Harris grabbed the intricate metal handles and pushed open the heavy boardroom door. As he walked in, the sensor circuit transpared the great panes of a huge picture window. He could see the great and silver buildings of the city through it. In the center of the room chairs were set haphazardly around a board table, framed by a gold rug.

For those people doing the NaNoWriMo challenge, I recommend subscribing to the Sterling Editing blog. You’ll learn lessons you need. And don’t forget their second draft special. I’ll be taking that one up myself.

Guy Fawkes Day

Today is Guy Fawkes Day, where depending on your leanings we either celebrate the attempt to blow up the British Parliament building or the failure to blow it up. It can be hard to tell.

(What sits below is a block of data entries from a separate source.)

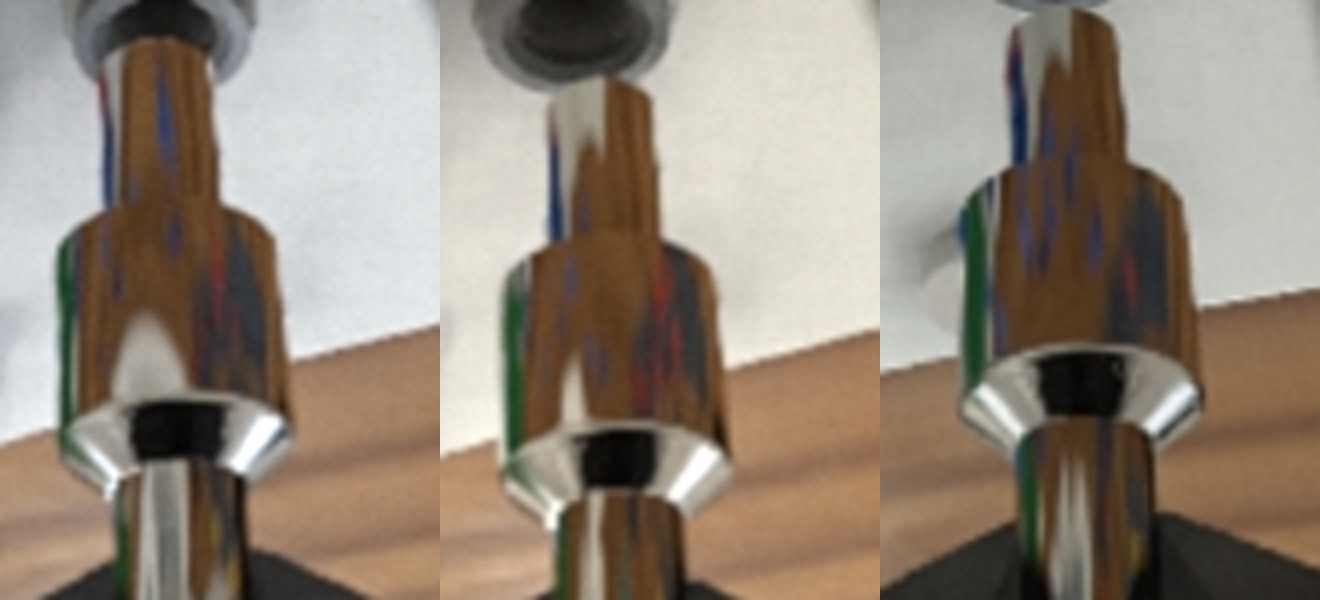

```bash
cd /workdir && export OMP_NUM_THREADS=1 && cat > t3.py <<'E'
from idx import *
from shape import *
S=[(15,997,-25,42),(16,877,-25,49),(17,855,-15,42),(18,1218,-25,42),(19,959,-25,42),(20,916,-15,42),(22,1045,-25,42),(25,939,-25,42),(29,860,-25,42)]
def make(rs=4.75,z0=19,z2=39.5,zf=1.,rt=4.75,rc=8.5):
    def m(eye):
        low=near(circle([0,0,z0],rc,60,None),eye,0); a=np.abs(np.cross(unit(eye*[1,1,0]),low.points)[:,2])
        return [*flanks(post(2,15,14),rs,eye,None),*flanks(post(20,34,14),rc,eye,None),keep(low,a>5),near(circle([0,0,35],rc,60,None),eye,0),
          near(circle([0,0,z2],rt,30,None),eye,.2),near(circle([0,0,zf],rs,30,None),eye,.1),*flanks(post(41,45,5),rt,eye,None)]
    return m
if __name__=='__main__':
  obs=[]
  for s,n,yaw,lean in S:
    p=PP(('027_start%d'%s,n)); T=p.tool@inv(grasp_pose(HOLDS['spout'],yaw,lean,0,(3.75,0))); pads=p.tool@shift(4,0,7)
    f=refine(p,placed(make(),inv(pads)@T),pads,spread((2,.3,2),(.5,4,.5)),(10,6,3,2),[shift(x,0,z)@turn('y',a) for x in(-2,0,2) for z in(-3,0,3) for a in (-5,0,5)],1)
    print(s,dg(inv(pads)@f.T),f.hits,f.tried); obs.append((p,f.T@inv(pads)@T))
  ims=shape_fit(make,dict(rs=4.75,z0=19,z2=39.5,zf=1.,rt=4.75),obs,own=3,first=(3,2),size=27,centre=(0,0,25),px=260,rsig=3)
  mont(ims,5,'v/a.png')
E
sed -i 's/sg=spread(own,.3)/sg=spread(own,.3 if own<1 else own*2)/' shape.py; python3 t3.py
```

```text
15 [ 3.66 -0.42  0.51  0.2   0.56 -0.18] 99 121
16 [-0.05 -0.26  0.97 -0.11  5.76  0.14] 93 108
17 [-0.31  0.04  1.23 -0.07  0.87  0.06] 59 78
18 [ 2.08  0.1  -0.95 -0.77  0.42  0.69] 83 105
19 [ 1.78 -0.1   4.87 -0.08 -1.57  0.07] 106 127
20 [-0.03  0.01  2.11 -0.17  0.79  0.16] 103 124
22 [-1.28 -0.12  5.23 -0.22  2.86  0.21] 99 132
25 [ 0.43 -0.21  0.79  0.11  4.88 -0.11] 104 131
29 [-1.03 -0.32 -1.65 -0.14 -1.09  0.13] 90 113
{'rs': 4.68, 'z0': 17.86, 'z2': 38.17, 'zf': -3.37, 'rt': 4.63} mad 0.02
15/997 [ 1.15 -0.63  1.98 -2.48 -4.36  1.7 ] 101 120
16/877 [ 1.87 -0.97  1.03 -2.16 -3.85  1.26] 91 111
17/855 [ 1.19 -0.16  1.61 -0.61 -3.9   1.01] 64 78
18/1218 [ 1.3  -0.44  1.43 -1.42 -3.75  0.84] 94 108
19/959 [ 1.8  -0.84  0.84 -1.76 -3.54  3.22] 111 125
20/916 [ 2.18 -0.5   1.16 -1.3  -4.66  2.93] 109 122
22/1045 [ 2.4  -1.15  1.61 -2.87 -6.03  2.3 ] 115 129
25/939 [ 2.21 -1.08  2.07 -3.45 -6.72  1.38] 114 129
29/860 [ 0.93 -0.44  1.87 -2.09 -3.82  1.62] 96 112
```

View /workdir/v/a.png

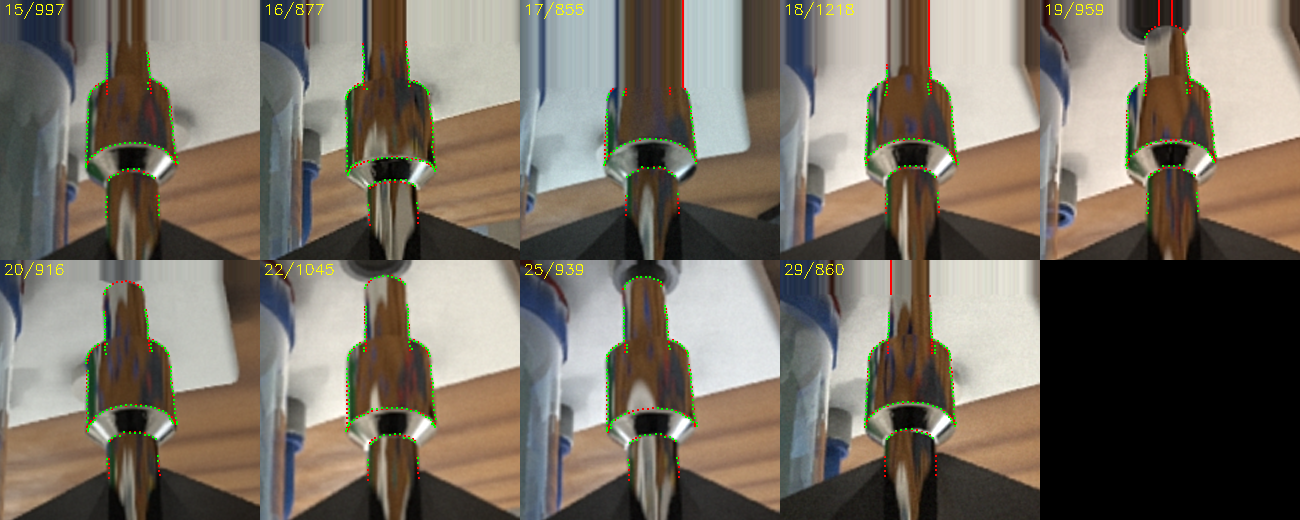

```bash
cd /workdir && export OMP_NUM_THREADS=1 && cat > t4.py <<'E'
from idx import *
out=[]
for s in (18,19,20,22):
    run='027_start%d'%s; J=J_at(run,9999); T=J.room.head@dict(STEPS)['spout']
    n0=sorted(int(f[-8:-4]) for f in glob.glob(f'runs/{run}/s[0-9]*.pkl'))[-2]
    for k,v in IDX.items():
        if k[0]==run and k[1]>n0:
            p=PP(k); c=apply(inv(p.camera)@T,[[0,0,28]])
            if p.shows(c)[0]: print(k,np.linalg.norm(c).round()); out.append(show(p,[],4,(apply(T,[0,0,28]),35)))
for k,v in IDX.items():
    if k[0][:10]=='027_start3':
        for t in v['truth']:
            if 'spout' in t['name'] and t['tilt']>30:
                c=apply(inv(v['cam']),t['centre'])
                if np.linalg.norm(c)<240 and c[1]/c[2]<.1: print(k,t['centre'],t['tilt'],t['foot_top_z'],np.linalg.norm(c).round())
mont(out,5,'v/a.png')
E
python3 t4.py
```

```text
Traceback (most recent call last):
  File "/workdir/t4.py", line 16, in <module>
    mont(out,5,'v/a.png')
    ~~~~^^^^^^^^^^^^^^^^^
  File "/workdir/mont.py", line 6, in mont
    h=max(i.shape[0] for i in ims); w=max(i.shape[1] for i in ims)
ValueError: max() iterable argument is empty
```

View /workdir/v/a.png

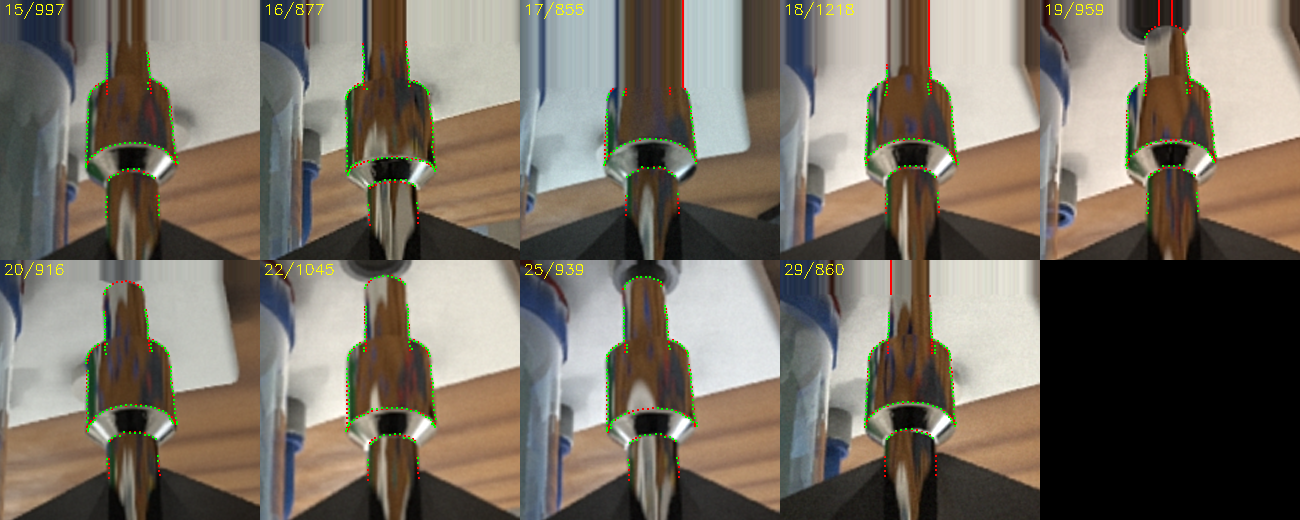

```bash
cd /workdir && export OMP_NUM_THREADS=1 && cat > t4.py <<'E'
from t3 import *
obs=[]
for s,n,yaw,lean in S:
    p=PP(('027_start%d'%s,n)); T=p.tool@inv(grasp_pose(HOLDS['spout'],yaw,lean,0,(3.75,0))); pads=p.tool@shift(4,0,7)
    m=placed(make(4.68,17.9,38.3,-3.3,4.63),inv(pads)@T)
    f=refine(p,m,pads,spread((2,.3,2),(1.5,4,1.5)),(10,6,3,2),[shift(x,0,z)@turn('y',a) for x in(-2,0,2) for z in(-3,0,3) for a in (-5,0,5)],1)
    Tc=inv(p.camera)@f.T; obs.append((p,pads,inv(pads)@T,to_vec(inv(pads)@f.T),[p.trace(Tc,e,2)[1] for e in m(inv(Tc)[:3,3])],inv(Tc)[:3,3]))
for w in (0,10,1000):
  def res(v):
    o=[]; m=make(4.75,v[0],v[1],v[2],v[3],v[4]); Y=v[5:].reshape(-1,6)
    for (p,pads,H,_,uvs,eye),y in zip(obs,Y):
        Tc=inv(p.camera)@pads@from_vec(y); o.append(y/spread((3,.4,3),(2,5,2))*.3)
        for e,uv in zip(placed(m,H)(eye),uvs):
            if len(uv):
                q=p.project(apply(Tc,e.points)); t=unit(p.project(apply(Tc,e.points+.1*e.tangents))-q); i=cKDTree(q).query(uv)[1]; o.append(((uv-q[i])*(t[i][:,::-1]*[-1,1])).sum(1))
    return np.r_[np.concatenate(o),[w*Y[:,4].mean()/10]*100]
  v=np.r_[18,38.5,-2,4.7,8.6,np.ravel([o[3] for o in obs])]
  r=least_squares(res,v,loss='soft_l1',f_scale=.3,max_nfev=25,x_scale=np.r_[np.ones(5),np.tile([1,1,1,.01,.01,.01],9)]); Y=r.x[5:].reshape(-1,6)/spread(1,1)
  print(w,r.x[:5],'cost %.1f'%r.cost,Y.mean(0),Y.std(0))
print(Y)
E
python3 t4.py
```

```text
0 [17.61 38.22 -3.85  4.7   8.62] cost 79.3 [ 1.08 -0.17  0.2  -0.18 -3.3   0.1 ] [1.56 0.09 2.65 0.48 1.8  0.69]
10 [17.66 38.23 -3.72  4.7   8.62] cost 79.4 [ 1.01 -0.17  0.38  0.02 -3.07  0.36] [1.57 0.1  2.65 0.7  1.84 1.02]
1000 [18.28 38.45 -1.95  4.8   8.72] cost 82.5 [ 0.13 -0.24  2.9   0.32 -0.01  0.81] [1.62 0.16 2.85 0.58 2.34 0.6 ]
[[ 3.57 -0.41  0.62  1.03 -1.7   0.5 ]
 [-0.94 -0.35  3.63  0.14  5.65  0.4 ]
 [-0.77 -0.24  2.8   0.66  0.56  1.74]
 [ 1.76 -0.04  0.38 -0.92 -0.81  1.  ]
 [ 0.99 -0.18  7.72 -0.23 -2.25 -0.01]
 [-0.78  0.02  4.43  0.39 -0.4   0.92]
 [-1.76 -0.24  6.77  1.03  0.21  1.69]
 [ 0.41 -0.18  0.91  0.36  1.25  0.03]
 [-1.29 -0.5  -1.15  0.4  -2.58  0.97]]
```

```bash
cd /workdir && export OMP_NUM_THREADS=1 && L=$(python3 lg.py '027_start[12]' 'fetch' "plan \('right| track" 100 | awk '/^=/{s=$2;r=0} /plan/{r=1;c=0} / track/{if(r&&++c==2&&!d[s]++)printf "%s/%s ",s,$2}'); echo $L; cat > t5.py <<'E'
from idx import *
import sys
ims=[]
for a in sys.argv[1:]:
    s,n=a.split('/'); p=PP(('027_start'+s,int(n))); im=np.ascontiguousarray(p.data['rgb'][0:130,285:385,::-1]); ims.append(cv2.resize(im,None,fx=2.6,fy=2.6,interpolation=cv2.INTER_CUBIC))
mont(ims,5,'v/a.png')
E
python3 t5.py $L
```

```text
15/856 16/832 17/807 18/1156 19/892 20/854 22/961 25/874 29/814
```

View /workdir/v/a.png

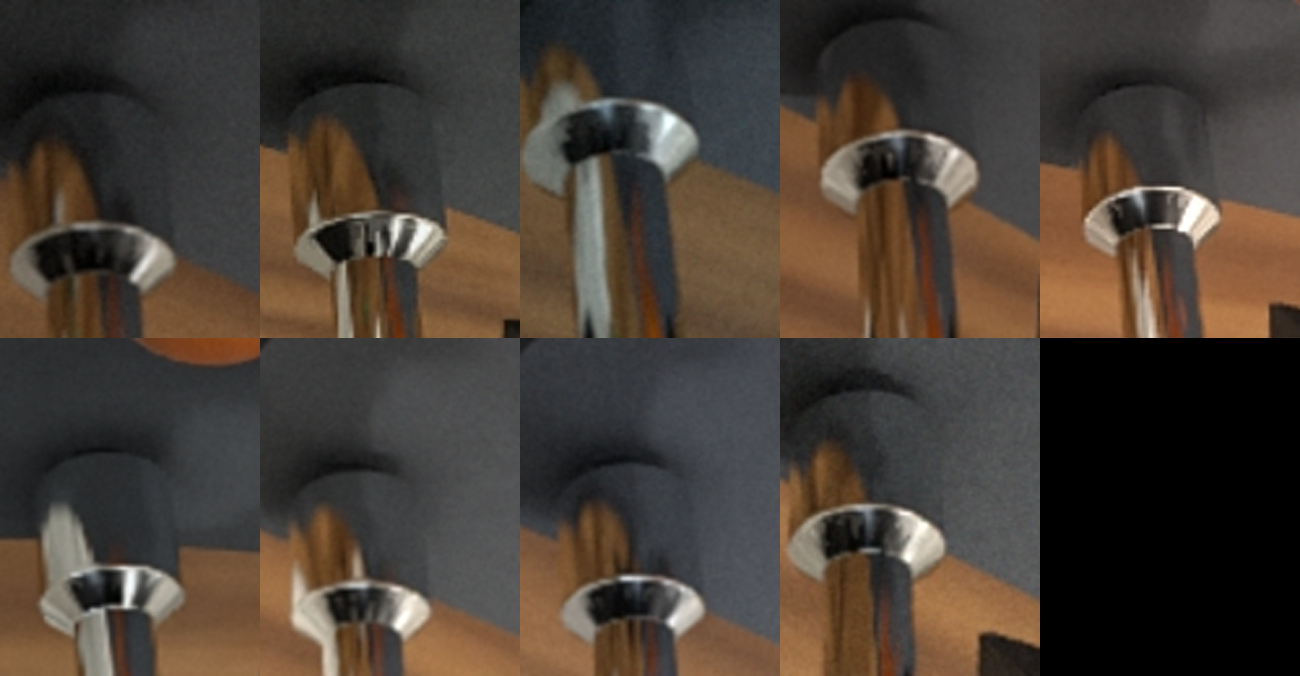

I had paid for and was using my logo for years before I realized it was Guy Fawkes. It took a young dude working on an Army bomb disposal unit who I met in Washington Dulles airport. He said that Fawkes is their mascot and started a conversation after seeing my logo. I explained it to the artist as a silent movie villain and only in the airport that day did I realize that the look of the mustachio twirling, tie-her-to-the-tracks villain is pure Guy Fawkes.

Today you can download for free Paul Melancon’s song “Guy Fawkes Day”, which I highly recommend. He’s one of my favorite musicians, so go get this while the getting is good. I love this song, I love his music, go do it.